164 Misc. 945 | N.Y. Sup. Ct. | 1937

Bergan, J.

At the general election of 1937 the petitioner was a candidate for the office of supervisor in the second supervisor district of the city of Rensselaer. He was opposed for that office by the respondent Fred Bonacker. The petitioner was the candidate of the Democratic party and the respondent the candidate of the Republican party. Voting machines were used in the election. When the voting machine used in the first district of the sixth ward was opened at the close of the election, the counter used to record votes cast for the petitioner registered between the numbers 77 and 78. The petition alleges that the inspectors of election in that district entered upon their tally sheets the notation that the pointer stopped between number 77 and 78.” The vote cast for other candidates on the Democratic row in that district, as recorded by the machine, ranged from 289 to 225. The machine recorded 174 votes as having been cast for the respondent Bonacker. Votes cast for other candidates upon the Republican row, as recorded by the machine, ranged from 110 to 166.

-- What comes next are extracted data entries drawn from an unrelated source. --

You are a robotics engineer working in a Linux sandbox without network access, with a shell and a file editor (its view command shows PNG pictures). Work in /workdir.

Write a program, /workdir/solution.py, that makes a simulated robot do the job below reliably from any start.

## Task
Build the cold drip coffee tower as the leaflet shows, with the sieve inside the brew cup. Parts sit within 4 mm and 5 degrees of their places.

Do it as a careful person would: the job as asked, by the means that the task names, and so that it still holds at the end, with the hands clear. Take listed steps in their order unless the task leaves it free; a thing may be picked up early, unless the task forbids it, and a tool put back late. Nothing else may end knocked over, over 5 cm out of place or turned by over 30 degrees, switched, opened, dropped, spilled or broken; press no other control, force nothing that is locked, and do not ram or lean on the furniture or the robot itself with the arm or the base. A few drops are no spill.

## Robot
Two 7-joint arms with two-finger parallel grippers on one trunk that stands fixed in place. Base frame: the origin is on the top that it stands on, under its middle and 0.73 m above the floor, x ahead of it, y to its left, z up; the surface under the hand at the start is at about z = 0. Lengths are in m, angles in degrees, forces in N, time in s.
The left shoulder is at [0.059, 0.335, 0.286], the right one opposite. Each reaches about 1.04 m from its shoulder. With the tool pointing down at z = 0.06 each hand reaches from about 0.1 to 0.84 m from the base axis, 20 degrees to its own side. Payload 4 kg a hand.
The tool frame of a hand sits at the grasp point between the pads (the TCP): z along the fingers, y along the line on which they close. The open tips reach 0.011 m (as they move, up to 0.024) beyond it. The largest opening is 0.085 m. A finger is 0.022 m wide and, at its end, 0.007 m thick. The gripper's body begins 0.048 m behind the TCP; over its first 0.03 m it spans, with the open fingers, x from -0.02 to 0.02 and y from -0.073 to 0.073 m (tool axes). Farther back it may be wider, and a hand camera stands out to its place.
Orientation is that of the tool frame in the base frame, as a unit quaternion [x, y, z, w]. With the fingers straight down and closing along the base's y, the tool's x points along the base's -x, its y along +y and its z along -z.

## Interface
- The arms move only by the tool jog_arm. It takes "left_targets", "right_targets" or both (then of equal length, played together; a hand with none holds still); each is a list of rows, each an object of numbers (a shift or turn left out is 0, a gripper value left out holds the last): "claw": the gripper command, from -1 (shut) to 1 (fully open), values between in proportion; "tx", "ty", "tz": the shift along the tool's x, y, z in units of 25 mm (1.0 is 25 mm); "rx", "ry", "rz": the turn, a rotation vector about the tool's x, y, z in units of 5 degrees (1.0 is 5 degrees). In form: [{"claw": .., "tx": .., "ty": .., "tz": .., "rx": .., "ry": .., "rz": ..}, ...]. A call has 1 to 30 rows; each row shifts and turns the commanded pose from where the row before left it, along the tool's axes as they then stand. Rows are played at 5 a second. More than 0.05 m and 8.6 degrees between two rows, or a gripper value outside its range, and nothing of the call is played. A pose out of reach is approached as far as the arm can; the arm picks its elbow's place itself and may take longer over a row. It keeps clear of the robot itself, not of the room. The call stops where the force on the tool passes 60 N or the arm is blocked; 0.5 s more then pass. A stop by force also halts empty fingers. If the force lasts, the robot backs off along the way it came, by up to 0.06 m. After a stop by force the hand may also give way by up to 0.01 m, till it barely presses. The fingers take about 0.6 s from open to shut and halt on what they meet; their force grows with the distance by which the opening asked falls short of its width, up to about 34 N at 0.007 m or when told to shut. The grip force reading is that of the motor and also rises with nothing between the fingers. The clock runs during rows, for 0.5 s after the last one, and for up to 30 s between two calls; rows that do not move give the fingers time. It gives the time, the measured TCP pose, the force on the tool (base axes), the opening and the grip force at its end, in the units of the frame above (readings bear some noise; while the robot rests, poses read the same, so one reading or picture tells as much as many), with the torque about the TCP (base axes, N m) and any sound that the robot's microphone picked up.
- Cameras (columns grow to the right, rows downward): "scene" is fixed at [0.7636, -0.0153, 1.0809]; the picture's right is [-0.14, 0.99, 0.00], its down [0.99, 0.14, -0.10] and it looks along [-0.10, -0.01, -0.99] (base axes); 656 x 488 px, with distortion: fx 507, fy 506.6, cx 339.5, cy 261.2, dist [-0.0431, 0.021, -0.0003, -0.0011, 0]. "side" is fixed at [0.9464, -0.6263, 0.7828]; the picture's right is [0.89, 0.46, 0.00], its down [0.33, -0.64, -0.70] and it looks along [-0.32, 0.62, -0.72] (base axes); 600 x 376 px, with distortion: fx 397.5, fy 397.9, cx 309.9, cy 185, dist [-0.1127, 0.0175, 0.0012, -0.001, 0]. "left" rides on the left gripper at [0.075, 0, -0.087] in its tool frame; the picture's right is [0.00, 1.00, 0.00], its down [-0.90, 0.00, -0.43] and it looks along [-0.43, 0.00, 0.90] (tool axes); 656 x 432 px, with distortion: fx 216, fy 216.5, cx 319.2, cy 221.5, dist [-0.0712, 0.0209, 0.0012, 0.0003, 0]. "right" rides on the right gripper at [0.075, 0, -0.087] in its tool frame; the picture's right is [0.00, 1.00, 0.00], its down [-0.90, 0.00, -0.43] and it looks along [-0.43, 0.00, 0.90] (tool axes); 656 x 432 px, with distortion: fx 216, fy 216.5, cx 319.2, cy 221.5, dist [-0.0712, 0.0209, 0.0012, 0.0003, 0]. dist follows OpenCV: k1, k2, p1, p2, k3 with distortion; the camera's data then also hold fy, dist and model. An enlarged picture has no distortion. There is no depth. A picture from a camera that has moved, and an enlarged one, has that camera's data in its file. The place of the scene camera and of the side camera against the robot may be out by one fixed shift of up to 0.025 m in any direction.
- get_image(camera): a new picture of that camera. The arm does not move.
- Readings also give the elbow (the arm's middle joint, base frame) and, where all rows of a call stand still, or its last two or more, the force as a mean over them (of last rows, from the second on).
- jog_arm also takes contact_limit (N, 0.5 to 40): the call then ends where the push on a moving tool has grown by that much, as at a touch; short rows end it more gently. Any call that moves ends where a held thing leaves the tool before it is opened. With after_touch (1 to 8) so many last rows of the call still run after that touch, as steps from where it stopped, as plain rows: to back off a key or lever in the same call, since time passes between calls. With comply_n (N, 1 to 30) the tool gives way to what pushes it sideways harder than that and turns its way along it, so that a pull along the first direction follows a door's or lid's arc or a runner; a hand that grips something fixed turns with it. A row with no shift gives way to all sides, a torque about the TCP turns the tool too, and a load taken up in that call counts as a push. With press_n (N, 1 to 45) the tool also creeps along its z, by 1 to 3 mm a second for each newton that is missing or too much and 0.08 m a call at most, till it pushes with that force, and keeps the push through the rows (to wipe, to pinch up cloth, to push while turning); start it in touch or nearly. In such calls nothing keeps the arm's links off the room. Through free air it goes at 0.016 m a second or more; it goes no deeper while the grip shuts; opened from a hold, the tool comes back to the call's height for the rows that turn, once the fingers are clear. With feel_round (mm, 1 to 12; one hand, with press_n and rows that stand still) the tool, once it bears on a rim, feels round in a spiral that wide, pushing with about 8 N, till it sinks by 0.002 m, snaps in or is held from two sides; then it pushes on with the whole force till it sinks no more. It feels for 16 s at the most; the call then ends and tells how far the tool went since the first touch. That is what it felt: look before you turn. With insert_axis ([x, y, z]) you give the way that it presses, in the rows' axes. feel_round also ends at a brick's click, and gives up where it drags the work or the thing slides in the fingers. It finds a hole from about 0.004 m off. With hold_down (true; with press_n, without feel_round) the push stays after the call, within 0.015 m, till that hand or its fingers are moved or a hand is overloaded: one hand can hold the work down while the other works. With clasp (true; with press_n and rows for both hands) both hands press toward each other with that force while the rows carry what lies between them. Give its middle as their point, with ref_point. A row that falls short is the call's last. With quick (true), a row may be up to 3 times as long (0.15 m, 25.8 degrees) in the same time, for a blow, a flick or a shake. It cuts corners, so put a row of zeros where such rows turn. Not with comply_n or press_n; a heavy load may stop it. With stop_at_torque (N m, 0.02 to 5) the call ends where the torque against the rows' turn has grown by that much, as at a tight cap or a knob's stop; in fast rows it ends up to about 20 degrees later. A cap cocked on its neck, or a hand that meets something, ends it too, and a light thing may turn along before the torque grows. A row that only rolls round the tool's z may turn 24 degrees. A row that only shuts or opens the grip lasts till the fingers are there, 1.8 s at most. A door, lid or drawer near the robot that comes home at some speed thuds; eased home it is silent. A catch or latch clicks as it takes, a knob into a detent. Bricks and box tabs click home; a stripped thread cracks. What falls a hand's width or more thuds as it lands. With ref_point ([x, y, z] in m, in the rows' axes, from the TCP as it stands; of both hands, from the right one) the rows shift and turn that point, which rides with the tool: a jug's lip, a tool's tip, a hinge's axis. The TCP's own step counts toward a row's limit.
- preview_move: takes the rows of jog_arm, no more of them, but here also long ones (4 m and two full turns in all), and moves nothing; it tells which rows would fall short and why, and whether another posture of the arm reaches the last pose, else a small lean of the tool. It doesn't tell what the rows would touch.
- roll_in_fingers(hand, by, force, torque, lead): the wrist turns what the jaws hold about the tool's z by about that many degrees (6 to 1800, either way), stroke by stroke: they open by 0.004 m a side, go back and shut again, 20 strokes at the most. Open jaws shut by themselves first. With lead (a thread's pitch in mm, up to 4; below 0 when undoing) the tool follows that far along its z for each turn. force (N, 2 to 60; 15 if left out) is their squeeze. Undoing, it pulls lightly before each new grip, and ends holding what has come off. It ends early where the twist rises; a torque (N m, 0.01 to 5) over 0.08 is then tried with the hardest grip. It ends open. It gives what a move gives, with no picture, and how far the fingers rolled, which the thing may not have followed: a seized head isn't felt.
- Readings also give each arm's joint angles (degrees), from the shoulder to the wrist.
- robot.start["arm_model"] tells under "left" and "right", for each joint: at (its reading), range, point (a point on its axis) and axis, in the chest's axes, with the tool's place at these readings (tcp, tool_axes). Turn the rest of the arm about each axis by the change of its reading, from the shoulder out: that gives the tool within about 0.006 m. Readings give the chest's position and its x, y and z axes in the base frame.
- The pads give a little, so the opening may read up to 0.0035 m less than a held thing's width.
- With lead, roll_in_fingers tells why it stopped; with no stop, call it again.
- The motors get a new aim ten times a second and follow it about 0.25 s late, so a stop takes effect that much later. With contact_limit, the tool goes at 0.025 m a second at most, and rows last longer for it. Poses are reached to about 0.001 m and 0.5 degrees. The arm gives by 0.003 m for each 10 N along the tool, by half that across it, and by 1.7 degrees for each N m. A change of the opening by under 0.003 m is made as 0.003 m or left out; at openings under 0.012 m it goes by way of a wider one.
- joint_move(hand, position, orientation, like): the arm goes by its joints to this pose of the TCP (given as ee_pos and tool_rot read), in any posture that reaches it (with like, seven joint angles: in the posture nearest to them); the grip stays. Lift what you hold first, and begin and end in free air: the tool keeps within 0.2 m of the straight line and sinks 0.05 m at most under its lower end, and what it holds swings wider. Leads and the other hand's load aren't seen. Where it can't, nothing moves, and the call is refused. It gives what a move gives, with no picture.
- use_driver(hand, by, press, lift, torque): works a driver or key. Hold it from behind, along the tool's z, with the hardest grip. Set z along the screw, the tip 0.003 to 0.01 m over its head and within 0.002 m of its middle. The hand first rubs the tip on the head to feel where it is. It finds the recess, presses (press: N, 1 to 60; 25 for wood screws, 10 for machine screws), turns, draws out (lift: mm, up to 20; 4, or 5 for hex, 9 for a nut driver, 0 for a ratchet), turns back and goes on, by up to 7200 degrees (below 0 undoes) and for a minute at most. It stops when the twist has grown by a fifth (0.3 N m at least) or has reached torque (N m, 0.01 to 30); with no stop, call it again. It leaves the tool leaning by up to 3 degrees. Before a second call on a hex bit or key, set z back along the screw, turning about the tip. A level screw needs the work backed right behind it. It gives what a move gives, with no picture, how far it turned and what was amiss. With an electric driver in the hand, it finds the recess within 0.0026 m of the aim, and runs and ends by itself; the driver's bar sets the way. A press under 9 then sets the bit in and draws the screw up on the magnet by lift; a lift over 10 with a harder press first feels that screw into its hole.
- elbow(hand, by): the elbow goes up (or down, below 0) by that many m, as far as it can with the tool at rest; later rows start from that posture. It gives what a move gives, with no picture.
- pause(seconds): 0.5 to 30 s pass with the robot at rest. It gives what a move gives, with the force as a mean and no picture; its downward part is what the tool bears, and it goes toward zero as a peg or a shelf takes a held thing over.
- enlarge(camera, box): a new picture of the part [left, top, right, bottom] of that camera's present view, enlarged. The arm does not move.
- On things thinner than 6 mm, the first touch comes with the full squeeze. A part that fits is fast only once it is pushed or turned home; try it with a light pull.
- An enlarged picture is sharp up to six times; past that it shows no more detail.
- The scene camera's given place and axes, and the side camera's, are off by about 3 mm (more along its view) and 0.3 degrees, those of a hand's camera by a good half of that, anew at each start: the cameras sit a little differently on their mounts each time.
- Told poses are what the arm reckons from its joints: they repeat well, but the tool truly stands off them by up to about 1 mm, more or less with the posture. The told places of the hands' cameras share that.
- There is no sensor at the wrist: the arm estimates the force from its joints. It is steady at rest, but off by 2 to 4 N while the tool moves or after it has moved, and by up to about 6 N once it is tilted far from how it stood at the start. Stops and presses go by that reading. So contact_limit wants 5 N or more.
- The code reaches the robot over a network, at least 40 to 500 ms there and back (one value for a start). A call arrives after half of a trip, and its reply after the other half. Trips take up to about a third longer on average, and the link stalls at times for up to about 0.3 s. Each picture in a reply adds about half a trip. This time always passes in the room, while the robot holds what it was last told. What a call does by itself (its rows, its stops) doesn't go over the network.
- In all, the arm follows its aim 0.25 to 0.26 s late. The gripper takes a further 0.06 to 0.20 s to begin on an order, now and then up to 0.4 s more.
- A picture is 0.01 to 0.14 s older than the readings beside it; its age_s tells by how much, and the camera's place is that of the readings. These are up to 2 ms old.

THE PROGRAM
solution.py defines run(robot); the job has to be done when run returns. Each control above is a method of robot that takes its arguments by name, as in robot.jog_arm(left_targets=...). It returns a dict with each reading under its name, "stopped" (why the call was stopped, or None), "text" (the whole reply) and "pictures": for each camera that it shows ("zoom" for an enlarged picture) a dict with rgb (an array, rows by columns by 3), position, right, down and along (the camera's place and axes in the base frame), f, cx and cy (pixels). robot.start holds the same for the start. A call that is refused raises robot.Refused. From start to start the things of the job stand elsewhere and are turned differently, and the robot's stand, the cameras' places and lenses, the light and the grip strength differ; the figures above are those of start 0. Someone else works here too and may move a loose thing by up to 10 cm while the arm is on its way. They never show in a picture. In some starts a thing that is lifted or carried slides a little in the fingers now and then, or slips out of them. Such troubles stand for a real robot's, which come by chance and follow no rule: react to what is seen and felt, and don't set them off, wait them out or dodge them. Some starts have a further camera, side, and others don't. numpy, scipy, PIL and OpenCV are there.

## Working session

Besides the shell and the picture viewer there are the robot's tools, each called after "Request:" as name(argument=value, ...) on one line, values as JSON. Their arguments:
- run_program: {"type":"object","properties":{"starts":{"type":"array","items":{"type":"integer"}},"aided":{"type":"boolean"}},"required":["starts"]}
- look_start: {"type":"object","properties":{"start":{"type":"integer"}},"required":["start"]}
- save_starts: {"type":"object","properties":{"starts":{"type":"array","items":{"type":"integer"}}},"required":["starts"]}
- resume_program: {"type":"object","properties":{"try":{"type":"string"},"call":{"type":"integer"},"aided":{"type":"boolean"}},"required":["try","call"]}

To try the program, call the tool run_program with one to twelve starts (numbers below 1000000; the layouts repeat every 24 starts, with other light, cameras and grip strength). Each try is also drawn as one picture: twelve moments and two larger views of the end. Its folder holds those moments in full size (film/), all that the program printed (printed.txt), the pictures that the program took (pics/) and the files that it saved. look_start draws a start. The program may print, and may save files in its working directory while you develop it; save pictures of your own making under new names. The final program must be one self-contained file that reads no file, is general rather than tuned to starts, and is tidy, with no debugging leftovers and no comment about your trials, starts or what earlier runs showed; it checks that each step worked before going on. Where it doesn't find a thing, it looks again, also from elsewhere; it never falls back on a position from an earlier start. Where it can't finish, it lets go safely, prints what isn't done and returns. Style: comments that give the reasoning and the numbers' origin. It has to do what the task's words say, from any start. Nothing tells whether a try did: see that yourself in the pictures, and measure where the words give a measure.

It is the contention of the petitioner that he received over 200 votes in this election district and that, due to a defect in the registering mechanism of the machine, all of the votes cast for him were not indicated by the counter. If his contention is correct, he was duly elected to the office of supervisor in the second district of the city of Rensselaer. Fourteen offices were voted upon in the first election district of the sixth ward on the machine used in that district, and in each instance, except that of the petitioner, the Democratic candidate received in excess of 224 votes. Since the respondent Bonacker, although having the highest recorded vote on the Republican row, received only eight more votes than the next highest candidate on that row, a mechanical failure of the machine fully to record and register the vote cast for the petitioner seems apparent.

The petitioner seeks an order in pursuance of section 333 of the Election Law for a mechanical examination of that part of the machine which recorded his vote. This section provides that the court may direct the examination by any candidate or bis agent of any voting machine upon which his name appears “ upon such conditions as may be proper.” It is the contention of the respondent that, if there is to be an examination of the machine, it should be *947made in pursuance of section 266 of the Election Law, which, in the event of a discrepancy in the returns of an election district, authorizes the county board of canvassers to examine the vote recorded upon the machine and to recanvass the same and to throughly examine and test the machine to determine and reveal the true cause or causes, if any, of the discrepancy in the returns from such machine.” It is further provided that before testing the counters they shall be reset at zero, after which each counter shall be operated at least 100 times. The petitioner points out, however, that this mode of examination, which is conducted by administrative officers and which is not a judicial examination, would not reveal the true cause for the discrepancy, which, he says, was due to a mechanical failure to indicate the vote received by him. It is urged that the judicial examination authorized by section 333 is the only adequate relief appropriate to the facts pleaded, and should be made under the direction of competent mechanical experts to ascertain, if possible, the cause for the apparent failure of the recording mechanism. I think this motion should be granted.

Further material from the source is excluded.